Unit tests do not work in the real world. In theoretical project world, your schedule would always be reasonable, and you would not be rushing at the end to cram in just-one-more-feature or fix some stupid issue that only occurs when they deploy it on Windows Server with service pack 1 with mcaffee version 5.4.33 and a pink elephant in the room. In reality, projects don't work that way. They never work that way.
This article conveys my feelings better than I could. I encourage everyone who has either voluntarily drank the unit-testing kool-aid or had it rammed down their throats to read it.
http://blogs.msdn.com/cashto/archive/2009/03/31/it-s-ok-not-to-write-unit-tests.aspx
I can think of a very few specific situations where you might want to use them, but my default is to reject them. Someone would have to prove to me, conclusively, why they would be good in a particular case, and explain to me why they won't become an unbearable burden at the end. I won't waste my time with them otherwise.
Admin
captcha paratus: It's a Latin bird.
Admin
But you just did (???)
So what's your point?
I'm currently working with a project of several hundred java developers, not counting systems engineers and mechanical engineers. Just because "it's java" doesn't mean it validates a generalization or that "it is a failure".
Yes, and I know that some DoD projects are kept small because of strategic reasons. But not all such projects are the same (so I still fail to see your point.)
Still a generalization is a generalization.
Then why do you complain about my reply to your generalization? What else did you expect? As Chris Rock would say "whatcha want? a cookie?"
Seriously, you don't want that type of reply, then don't generalize. Don't want your post to be called a silly generalization, then don't post a silly generalization. You seem like an intelligent individual, I'm certain you can elaborate you post better.
Fragile e-motions aside, it is really that simple.

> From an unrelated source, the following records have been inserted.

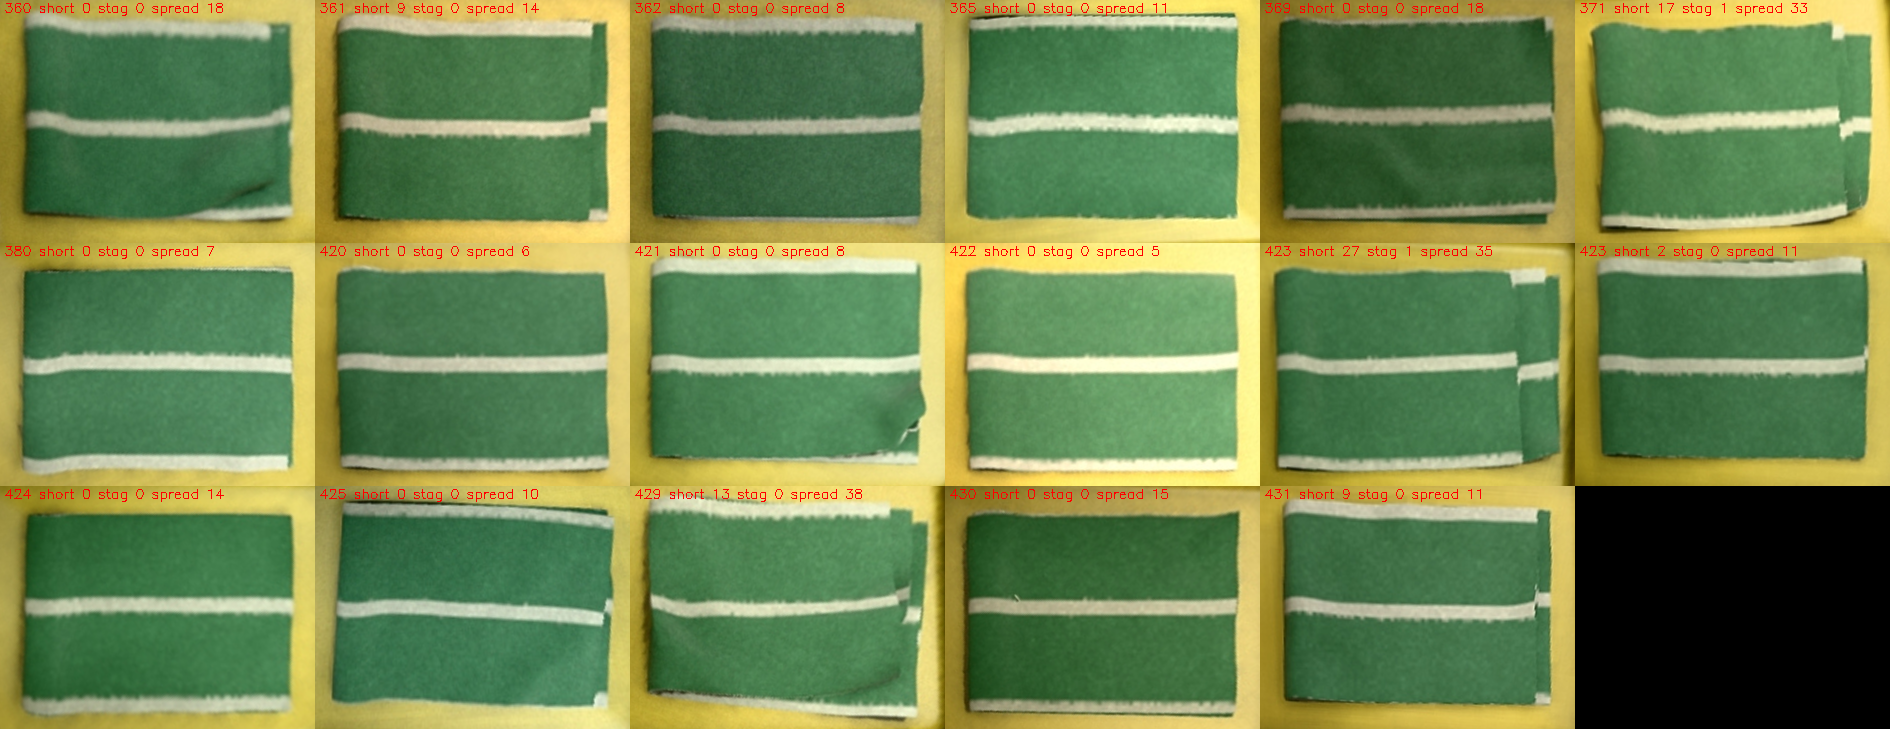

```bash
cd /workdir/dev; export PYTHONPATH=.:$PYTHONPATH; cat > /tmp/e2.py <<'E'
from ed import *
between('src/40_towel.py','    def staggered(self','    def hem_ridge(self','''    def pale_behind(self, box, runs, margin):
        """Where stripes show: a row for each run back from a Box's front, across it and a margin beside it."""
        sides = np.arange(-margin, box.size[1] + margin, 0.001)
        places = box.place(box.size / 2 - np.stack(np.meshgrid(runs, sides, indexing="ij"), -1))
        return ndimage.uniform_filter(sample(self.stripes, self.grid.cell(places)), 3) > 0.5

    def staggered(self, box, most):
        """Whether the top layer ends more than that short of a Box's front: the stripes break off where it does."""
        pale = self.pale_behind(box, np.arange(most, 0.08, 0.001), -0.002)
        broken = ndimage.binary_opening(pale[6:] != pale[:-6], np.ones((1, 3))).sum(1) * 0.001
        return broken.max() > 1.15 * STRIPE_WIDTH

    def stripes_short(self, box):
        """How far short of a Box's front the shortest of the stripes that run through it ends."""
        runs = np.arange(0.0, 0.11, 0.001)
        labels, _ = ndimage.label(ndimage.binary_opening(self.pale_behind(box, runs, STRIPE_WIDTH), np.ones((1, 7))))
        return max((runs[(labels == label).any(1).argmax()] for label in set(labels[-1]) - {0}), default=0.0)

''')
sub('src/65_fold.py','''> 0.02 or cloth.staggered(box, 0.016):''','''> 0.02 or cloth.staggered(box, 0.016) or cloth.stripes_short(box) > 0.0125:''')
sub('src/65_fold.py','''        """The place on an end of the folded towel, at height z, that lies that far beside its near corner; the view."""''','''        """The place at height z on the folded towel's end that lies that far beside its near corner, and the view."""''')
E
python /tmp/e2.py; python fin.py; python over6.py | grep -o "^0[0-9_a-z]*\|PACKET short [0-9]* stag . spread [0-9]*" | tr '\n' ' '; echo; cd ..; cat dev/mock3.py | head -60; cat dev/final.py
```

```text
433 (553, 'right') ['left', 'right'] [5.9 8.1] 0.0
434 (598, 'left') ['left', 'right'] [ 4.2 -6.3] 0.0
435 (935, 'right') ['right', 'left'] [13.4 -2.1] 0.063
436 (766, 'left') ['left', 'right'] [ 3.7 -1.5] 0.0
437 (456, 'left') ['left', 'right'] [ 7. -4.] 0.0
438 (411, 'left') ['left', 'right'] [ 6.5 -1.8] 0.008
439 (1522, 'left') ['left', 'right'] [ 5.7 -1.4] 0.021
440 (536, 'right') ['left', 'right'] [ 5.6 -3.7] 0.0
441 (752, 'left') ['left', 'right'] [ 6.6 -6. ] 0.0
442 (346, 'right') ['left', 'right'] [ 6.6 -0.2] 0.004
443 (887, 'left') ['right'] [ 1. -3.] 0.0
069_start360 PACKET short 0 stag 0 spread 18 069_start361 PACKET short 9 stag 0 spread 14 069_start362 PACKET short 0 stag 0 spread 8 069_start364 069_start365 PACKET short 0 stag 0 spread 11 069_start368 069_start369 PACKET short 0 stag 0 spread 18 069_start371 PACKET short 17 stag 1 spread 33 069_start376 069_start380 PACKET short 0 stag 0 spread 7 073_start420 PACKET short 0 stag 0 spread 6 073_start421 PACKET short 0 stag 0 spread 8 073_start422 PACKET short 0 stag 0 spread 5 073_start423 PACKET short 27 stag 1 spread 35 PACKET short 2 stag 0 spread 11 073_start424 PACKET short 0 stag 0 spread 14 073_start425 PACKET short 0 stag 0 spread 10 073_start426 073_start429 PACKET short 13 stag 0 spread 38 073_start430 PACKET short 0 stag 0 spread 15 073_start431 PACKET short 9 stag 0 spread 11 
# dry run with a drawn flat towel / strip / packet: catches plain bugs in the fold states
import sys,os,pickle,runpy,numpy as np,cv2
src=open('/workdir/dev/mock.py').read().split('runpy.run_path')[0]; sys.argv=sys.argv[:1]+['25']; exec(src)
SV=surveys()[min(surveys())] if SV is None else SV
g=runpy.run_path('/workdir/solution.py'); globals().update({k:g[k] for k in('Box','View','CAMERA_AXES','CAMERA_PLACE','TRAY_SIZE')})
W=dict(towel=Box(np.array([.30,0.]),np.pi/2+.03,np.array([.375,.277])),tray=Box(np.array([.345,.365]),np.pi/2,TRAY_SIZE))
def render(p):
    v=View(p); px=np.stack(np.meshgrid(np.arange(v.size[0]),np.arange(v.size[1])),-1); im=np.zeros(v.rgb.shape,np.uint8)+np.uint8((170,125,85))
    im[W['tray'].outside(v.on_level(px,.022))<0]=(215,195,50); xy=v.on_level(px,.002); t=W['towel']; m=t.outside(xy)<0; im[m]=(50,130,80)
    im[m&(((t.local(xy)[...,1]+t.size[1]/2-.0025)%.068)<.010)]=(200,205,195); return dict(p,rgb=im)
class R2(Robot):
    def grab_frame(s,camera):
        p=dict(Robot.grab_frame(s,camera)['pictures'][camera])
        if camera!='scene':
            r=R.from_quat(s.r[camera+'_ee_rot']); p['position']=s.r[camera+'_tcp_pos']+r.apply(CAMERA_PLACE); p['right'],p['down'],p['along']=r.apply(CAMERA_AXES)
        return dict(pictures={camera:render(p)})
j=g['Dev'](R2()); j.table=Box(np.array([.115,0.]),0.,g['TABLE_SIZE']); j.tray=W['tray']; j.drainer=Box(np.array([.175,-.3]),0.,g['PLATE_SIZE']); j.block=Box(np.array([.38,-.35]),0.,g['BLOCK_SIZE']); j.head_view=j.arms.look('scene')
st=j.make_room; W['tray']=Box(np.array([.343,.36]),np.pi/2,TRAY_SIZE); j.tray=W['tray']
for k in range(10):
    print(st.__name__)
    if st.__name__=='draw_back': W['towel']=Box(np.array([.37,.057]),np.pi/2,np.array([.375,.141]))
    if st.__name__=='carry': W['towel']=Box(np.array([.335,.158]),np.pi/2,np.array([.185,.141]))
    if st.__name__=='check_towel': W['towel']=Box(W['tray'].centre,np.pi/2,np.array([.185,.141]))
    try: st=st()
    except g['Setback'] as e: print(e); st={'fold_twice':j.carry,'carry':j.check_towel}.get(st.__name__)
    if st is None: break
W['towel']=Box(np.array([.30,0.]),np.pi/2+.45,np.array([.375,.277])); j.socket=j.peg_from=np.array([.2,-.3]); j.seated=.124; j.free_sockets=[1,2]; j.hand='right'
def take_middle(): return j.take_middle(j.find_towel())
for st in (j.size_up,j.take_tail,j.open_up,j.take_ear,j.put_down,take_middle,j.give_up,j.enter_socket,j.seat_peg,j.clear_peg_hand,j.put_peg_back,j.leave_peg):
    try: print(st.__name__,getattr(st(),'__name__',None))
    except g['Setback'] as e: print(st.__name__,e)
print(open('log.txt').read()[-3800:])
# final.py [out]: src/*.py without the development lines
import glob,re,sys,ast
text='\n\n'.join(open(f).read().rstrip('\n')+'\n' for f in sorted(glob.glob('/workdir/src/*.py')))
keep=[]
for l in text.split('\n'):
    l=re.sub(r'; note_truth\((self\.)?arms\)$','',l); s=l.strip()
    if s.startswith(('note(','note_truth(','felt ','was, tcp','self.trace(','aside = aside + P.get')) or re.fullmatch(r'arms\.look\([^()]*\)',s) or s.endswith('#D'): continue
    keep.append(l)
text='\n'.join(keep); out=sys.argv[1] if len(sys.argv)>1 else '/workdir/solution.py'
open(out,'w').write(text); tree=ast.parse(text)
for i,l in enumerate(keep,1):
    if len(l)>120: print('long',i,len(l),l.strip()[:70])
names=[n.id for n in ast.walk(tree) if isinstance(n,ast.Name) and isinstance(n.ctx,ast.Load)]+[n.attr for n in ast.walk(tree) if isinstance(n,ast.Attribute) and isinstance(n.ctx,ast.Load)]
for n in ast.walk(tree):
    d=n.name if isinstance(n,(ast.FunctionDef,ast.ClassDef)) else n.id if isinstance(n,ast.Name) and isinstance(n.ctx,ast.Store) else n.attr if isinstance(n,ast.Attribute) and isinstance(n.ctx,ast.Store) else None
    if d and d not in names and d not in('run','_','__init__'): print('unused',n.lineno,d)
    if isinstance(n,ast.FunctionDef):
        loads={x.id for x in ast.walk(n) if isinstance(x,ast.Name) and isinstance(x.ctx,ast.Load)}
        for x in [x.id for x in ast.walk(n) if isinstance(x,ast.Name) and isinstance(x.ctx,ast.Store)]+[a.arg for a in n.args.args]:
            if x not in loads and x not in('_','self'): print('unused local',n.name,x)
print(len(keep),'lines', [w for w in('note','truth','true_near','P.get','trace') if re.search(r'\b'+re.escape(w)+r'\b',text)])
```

After seeing your second reply (and the elaboration of your work experience), I don't doubt you know your shit, but it begs the question then why would you make a blanket generalization of the "300 developers = failure, run to the hills and away from the legacy" type in the first place.
My response is perfect for THAT SPECIFIC post. You can try to paint my response to you as a strawman as well, or you can try to elaborate your point better next time.
Admin
Unit tests find the kind of problems that people who are smart enough to write unit tests don't make.
Admin
The Real WTF is that a consultant is paid a big stash of cash to introduce a new methodology, and get buy in from developers -- fails to do so, and fails to notice that this is his fault.
If all the people in a swimming class drown, the instructor should get the blame. He can't just say "they were too stubborn to learn".
Of course people have a tendency to be set in their ways.
YOU'RE BEING PAID TO CHANGE THAT. DO YOUR DAMN JOB.